Отплевываясь от липкой грязи, брызнувшей в лицо через щели забрала подобно фаршу, летящему из мясорубки, после того как винт зажал хрящик, и кухарка налегла на ручку всем весом пышногрудого тулова, превозмогая боль в пояснице от жесткого приземления в тяжелых доспехах и шум в ушах от грохота железного панциря, внутри которого волею судеб оказалось зажато мое бедное тело, приступаю я к повествованию событий, повлекших столь бесславный финал и неудобное положение ввиду присутствия на ристалище прекрасных дам, с нескрываемым удовольствием пронаблюдавших мой позор.
Я был молод в те дни, когда славный Артур вершил свою историю сверкающим Экскалибуром, возводя на трон, поставленный во главу рыцарского стола, истину, находясь почтительно рядом, но не восседая на оном, потому что занятое седалище правителя свято, а попытки взгромоздиться и подвинуть кого-либо, уже усаженного на бархатные подушки, есть бесчестие и государственный переворот.
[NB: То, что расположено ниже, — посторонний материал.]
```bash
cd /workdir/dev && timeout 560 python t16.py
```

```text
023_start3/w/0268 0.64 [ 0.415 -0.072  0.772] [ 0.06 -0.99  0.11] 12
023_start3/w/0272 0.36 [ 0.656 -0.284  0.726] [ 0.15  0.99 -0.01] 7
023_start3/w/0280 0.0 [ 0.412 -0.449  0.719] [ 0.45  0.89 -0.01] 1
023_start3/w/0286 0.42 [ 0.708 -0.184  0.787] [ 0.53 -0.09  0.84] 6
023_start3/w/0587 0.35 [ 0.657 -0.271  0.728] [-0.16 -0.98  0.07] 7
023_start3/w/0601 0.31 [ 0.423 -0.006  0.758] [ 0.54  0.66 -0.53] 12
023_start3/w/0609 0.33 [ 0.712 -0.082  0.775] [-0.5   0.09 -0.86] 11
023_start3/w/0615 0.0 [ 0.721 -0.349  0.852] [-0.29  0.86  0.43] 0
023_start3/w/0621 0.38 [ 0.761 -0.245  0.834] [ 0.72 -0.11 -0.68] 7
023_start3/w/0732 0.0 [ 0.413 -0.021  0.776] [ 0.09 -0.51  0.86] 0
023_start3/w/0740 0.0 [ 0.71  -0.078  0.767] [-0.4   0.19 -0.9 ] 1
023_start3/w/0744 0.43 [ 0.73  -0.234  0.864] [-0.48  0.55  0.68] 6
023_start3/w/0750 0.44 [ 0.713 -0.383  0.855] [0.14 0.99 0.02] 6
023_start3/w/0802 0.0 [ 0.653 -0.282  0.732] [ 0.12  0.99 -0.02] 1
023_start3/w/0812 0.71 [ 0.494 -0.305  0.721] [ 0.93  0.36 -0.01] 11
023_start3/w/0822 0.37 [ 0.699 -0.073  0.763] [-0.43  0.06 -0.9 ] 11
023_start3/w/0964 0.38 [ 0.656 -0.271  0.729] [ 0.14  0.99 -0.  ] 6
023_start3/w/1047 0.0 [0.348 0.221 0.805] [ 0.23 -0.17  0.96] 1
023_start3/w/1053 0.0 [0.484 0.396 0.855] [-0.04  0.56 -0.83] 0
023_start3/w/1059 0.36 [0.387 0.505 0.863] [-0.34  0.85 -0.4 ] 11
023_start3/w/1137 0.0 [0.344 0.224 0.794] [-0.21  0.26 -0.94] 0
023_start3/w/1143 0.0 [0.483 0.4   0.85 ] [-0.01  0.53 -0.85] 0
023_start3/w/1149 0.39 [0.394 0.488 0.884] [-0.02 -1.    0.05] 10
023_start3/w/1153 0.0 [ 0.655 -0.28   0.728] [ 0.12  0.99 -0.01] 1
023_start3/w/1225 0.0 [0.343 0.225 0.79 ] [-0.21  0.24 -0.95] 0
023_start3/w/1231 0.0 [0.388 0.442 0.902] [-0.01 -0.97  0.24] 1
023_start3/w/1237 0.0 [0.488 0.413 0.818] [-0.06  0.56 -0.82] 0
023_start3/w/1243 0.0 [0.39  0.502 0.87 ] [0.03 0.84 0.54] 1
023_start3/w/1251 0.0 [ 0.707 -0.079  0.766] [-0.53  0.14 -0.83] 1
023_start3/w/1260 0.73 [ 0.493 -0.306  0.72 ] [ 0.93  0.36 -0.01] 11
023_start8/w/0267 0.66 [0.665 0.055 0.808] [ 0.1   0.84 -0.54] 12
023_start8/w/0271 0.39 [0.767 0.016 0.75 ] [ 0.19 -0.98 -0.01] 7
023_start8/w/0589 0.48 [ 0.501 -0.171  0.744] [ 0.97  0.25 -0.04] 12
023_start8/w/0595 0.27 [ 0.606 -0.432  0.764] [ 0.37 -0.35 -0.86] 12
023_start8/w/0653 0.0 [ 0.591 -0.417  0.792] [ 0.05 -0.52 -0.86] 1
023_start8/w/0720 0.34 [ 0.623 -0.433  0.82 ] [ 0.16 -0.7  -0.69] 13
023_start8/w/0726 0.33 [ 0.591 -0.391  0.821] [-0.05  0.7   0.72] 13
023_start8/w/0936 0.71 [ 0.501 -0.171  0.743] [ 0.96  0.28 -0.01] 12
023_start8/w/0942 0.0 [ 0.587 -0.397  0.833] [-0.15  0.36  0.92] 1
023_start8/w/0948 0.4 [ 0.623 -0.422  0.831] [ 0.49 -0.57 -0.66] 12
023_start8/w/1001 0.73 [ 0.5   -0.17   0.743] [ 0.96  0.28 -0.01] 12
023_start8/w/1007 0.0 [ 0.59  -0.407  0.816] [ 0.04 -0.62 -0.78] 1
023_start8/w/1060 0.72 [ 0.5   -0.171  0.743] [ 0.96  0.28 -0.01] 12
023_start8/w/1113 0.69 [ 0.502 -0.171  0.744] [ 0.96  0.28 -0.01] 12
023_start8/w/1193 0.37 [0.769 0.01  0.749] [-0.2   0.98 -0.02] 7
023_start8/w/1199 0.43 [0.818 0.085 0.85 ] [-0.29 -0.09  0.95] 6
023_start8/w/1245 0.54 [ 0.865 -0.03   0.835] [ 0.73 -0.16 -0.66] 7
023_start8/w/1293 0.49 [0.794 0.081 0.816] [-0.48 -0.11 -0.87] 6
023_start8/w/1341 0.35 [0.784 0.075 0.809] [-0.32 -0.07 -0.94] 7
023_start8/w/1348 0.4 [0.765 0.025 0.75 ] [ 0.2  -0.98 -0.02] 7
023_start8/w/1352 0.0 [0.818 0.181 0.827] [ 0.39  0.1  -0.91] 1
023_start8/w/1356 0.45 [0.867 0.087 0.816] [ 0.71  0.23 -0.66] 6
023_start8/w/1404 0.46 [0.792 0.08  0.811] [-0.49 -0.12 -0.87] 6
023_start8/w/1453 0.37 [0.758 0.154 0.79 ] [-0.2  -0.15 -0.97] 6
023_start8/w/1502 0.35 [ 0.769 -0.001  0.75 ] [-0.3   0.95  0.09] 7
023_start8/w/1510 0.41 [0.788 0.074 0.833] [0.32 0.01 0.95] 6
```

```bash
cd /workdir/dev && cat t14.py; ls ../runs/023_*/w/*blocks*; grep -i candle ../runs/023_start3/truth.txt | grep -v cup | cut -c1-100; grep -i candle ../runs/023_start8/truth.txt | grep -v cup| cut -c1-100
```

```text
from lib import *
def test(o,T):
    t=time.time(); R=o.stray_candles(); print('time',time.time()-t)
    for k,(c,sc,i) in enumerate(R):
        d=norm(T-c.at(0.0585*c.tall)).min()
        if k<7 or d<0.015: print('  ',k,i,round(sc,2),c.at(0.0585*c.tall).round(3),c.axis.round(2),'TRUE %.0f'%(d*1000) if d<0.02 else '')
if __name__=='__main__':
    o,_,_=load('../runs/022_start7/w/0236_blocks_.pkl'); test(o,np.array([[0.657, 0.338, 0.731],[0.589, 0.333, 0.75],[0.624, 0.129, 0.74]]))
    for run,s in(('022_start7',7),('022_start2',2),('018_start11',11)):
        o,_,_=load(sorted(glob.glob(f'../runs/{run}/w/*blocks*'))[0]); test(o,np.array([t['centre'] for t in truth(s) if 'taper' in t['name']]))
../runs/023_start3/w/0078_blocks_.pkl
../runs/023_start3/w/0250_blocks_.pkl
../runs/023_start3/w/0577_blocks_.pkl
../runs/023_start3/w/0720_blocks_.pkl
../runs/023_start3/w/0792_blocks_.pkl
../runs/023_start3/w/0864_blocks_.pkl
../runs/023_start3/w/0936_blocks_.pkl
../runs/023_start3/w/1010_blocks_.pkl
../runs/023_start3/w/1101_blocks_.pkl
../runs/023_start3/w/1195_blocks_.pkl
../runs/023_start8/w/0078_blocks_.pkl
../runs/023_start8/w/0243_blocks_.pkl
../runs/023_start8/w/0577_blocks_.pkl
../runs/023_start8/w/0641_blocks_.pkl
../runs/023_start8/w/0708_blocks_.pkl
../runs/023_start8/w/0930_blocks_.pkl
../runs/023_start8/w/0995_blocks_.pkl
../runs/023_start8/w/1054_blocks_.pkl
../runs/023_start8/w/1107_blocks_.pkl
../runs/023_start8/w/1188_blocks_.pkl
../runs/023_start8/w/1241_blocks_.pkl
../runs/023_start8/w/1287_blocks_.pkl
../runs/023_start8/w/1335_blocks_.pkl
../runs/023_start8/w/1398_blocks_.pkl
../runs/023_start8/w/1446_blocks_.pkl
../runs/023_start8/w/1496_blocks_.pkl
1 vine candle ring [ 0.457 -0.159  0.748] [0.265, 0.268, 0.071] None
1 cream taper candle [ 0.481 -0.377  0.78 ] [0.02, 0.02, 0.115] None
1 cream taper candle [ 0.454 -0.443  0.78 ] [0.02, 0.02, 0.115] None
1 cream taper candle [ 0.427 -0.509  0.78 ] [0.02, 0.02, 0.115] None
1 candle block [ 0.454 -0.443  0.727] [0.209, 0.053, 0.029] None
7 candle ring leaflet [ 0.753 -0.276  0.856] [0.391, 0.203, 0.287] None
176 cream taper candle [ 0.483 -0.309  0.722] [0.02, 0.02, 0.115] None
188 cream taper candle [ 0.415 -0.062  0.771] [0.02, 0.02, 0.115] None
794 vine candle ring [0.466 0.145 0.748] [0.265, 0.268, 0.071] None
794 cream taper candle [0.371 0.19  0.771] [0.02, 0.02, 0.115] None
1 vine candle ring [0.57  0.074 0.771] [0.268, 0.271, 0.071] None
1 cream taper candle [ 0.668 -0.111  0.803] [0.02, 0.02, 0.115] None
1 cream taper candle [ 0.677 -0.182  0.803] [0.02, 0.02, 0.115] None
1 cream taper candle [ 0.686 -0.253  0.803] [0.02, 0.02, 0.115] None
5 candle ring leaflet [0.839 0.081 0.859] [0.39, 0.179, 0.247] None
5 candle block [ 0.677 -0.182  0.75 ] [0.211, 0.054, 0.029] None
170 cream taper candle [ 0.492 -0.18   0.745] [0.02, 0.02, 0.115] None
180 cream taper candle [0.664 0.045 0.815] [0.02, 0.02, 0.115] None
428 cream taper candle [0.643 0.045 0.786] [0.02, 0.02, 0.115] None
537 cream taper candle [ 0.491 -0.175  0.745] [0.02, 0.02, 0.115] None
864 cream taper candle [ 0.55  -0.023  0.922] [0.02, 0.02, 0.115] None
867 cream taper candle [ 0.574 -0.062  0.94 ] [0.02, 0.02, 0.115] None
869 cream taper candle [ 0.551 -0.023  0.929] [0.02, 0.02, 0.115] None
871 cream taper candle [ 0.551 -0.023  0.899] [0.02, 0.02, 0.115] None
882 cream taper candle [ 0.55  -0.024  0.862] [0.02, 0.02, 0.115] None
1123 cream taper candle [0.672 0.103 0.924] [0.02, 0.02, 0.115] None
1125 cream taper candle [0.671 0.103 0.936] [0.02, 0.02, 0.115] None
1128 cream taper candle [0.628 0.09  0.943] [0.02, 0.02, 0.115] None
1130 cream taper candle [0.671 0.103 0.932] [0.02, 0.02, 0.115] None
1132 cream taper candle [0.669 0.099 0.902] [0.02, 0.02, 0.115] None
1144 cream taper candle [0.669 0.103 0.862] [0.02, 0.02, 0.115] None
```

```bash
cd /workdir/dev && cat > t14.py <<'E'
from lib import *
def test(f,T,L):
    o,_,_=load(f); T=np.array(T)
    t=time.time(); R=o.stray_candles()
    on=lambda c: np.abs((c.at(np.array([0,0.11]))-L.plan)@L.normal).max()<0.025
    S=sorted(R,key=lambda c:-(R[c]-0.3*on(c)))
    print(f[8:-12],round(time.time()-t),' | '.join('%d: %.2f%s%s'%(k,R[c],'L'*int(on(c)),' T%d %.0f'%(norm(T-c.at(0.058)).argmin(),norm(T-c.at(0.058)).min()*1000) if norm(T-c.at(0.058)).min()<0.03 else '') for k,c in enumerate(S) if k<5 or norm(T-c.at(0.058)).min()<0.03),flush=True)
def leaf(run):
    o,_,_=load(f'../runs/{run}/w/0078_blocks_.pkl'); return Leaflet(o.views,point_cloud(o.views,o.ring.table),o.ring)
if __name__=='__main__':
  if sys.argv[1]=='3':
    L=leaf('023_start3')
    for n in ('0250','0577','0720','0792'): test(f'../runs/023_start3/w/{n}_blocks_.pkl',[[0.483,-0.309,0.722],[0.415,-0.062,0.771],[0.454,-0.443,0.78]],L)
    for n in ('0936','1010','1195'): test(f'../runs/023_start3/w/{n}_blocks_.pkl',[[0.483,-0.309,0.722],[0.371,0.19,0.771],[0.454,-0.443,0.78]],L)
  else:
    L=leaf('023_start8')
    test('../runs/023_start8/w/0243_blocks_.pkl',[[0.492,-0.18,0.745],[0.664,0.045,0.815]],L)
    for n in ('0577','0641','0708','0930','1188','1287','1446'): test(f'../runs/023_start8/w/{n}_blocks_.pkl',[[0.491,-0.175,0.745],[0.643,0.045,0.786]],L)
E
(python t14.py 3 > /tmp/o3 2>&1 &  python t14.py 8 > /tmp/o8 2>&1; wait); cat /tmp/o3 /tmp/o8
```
Отважный, красивый, сильный и справедливый, Артур стал моим кумиром, и я решил быть как он. Мысль, как известно, – отличный кнут для обленившегося сознания: образы грядущих побед, мудрых решений и всеобщего обожания без труда пленили меня. О как сладостны объятия мягких рук гордыни, как же ласкает слух плеск волн самоуспокоения о причальную стенку необходимости, сколь прекрасен и чист холст будущего, тронутый рукой великого мастера по твоему заказу. Грезы, грезы, грезы захлестывали, накрывали, убаюкивали, но мой Экскалибур продолжал вольготно чувствовать себя в камне и не собирался покидать своего уютного убежища.
Острая фаза нереализованного возбуждения традиционно перешла в отчаяние и, перманентно проконвульсировав, завершилась апатией. Вот тут-то и возник он, дудочник с дудочкой о семи отверстиях. Мутный расплывчатый образ стал появляться во снах, молча возникая перед глазами то в виде облака тумана, колышущегося и неожиданно исчезающего, как только я фокусировал на нем внимание, то принимая невидимый облик кого-то или чего-то, находящегося за спиной, и резкий испуганный взгляд назад улавливал движение тени, осколок неопределенности, снова оказавшейся сзади.
Спустя некоторое время туман перестал прятаться за спиной и висел неподвижно, придавая моим сновидениям более спокойный характер. Еще через несколько ночей я, закрыв глаза, вздрогнул – перед моим умственным взором находилось четкое изображение существа с бледным, почти белым лицом. Безволосый череп, неправдоподобно тонкий нос, едва различимые губы и крупные, выпуклые глаза темно-синего озерного цвета, в трехпалой руке он держал тонкий цилиндр с отверстиями, весьма напоминающий дудочку.